The rise of women in sports is often hailed as the conquest of yet another male bastion—a victory for feminism at its best, the kind that revels in female power and accomplishment instead of wallowing in victimhood.

Yet it is also rife with paradoxes that call into question traditional and feminist assumptions alike. Take just one irony. While women athletes thrive in a male domain, they can do so only in an all-female environment. With a few exceptions—equestrian sports, sharpshooting—sports are virtually the only remaining sex-segregated activity.

In last year's book "The Frailty Myth: Women Competing for Physical Equality," journalist Colette Dowling argues that physical strength and ability are the last frontier in women's pursuit of full equality with men, and that the patriarchy has kept women from conquering this frontier by discouraging them from fulfilling their athletic potential. Dowling claims that women can perform just as well when adjustments are made for differences in body size.

But even if that assertion is true (and many experts dispute it), those size differences would still leave women unable to hold their own in direct competition with men. Despite a lot of hype about the closing gap between the performance of male and female runners—which, actually, has widened again in recent years—the female winners of the New York Marathon invariably come in behind more than 40 men.

Billie Jean King may have trashed Bobby Riggs in the Battle of the Sexes a quarter-century ago, but all she proved was that a woman tennis player at the top of her game could beat a guy way past his prime. Venus Williams wouldn't last long against Pete Sampras; it's safe to say that none of the top five female players could beat any man in the top 25.

The Battle of the Sexes may have raised consciousness, but it also set a misguided standard for women's athletic achievement. If men's performance is the yardstick, women are doomed to inferiority.

Luckily, the women's game can be enjoyed on its own terms: take women's tennis, which now exceeds its male counterpart in popularity. Many male soccer fans have been greatly impressed by the technical skill, finesse, and aggressiveness displayed by the women players. Women's basketball will never thrill those who require slam-dunks to enjoy a game, but contrary to the claims of its detractors, it hardly lacks in athleticism or even flamboyance.

Yet there are some provocative lessons here for feminists. Women's sports are clearly incompatible with the notion, popular with some academic gender theorists, that the two sexes are not distinct biological categories but merely points on a continuum. (On a continuum, the women will be stuck in the basement. Another paradox is that in sports like basketball, where women are still battling for a place in the sun, long-term success may require distressing compromises—such as relatively paltry salaries and a truncated season.

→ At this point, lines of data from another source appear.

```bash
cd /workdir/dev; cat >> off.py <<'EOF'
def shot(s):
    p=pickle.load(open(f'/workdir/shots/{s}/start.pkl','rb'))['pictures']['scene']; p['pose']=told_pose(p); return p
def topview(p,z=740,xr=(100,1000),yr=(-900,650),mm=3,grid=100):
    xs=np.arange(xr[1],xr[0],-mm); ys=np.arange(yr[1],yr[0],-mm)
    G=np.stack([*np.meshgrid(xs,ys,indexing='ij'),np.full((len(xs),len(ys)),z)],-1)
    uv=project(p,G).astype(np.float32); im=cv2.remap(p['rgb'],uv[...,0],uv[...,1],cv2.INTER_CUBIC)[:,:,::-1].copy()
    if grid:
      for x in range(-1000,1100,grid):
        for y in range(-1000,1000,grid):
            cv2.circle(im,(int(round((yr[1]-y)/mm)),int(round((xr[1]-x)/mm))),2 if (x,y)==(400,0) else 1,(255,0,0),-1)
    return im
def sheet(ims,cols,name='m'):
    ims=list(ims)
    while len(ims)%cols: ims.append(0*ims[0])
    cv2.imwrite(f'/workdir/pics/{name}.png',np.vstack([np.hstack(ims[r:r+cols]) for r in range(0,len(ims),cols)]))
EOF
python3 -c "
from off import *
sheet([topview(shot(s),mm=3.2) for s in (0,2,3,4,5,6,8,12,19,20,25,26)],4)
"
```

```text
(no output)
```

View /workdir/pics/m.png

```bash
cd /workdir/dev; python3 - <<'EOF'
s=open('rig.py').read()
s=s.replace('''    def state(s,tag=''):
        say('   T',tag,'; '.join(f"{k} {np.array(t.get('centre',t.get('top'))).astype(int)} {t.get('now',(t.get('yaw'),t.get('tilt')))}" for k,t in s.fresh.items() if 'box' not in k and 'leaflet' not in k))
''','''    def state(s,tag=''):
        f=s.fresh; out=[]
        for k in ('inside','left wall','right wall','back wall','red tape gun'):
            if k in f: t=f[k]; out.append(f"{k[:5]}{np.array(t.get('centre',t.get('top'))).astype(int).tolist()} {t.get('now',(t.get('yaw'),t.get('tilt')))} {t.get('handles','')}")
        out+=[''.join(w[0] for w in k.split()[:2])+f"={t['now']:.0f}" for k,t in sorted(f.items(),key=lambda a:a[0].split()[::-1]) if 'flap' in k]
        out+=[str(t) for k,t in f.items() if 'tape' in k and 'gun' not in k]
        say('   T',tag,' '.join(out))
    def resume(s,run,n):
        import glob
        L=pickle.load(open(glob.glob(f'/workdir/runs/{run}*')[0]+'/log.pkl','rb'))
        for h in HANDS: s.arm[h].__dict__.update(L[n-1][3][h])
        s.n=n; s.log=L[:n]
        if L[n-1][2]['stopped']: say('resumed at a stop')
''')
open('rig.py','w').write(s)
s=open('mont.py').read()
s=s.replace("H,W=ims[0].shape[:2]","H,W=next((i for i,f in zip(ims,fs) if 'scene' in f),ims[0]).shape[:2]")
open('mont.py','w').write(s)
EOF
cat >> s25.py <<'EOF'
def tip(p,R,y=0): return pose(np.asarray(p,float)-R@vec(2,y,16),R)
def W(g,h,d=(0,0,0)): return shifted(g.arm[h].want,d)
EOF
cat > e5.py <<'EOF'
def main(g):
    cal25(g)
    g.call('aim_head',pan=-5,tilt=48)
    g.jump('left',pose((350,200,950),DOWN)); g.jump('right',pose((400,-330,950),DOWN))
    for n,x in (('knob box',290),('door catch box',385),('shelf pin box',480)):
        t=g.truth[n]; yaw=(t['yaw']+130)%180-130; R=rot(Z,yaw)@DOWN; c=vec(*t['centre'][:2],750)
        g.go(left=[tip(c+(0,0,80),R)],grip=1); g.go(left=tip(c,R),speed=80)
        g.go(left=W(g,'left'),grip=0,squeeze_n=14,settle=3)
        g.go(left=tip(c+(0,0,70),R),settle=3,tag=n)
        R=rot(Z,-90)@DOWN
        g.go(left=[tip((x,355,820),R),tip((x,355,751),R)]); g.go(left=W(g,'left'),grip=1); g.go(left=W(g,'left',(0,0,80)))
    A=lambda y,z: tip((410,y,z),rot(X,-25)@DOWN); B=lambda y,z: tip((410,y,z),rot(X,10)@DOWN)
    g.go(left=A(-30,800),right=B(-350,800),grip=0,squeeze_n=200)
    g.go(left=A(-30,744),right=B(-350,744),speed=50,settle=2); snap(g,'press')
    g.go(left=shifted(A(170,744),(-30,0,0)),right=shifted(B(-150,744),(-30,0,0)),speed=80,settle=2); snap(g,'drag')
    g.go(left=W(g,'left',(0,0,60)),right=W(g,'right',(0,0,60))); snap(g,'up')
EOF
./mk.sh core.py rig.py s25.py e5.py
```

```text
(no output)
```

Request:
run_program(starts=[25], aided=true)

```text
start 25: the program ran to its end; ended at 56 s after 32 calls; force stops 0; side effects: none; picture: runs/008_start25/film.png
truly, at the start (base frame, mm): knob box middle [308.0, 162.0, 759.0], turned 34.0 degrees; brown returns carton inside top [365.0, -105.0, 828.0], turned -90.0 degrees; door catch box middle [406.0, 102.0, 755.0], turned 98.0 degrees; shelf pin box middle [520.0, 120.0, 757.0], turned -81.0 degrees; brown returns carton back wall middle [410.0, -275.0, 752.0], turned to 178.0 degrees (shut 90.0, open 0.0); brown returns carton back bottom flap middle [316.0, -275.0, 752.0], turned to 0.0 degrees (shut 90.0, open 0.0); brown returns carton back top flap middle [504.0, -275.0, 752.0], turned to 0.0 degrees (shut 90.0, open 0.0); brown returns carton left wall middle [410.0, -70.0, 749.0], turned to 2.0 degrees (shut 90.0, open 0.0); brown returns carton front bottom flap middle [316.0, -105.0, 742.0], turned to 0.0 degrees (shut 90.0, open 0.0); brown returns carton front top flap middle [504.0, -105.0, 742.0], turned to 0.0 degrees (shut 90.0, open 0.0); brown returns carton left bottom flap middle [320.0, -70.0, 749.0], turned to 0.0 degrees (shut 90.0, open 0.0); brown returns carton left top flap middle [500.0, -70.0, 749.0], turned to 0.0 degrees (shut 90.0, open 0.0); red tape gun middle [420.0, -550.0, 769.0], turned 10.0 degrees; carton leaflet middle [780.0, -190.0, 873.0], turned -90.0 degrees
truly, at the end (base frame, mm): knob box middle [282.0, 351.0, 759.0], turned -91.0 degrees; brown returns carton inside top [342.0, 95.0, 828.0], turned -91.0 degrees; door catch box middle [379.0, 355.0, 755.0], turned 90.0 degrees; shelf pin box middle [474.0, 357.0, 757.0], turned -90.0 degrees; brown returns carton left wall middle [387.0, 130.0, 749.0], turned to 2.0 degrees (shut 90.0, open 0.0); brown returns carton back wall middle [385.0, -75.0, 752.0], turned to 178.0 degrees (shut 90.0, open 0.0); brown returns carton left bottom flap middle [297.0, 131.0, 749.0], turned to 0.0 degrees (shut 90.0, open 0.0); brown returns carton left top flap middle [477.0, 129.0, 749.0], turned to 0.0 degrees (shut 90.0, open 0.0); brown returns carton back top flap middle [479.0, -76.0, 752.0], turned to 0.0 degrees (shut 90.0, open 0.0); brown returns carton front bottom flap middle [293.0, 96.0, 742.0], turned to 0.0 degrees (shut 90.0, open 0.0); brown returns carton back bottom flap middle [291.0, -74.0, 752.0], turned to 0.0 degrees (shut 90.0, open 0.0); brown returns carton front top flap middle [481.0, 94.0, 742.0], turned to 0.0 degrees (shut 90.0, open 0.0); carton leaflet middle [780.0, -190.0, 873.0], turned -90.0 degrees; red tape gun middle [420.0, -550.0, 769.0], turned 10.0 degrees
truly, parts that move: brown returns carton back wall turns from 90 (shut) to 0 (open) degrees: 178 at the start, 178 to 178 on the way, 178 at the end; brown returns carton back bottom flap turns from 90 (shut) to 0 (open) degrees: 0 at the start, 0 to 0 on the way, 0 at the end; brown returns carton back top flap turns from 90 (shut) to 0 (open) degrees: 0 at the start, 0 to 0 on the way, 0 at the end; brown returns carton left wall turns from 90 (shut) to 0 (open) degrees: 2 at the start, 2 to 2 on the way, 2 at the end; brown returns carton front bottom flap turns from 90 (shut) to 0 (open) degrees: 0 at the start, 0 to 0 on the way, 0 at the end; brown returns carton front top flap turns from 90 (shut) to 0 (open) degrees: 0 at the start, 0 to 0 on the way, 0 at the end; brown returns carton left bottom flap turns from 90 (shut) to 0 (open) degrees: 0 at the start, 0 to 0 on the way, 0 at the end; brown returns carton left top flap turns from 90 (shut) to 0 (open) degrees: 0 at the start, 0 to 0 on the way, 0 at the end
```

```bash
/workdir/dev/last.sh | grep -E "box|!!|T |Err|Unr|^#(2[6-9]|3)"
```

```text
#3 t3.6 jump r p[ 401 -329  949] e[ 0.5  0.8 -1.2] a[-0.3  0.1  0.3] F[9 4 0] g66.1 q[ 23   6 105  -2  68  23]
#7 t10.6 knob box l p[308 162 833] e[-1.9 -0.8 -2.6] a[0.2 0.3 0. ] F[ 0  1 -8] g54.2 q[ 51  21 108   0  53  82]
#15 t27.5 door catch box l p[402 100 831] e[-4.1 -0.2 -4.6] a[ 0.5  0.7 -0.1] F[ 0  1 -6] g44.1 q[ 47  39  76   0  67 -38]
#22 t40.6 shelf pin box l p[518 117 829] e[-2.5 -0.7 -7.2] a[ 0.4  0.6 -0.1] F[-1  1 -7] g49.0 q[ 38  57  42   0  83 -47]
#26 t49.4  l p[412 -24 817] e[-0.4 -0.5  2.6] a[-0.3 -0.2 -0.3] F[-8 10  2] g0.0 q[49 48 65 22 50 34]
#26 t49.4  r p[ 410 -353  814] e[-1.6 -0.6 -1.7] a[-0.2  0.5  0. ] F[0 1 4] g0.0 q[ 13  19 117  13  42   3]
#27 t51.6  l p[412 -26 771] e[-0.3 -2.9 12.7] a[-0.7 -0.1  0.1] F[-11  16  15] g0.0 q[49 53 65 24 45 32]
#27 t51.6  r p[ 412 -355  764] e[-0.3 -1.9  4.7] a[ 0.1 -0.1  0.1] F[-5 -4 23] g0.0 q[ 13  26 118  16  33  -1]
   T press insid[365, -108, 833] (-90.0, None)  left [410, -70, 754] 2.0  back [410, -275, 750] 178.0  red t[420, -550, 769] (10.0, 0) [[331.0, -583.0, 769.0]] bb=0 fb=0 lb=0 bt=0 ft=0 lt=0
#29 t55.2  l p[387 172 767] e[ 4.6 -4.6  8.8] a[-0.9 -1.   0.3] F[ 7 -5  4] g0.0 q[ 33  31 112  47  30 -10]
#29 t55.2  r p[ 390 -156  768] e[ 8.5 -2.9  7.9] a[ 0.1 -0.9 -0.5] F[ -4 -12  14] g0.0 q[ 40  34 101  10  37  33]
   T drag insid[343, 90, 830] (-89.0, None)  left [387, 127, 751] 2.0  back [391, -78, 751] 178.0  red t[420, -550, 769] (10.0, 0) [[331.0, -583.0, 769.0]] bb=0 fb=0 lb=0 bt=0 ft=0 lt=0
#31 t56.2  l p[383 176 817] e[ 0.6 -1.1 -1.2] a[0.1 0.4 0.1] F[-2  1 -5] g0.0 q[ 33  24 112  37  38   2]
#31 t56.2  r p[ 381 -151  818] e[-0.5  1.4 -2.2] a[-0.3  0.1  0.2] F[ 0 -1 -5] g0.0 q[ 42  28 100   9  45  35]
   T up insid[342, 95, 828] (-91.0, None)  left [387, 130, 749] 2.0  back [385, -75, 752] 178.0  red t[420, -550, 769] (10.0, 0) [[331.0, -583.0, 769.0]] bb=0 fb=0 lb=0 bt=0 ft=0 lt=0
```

Still, the encouraging news is that millions of Americans of all ages and both sexes are now watching the girls of summer without giving a thought to sexual politics. It's too early to tell whether women's basketball can ever duplicate the ascendancy of women's tennis or whether women can ever make soccer truly popular in the United States. For now, these sports have been normalized as a part of mainstream American culture. For all the compromises, that's truly revolutionary.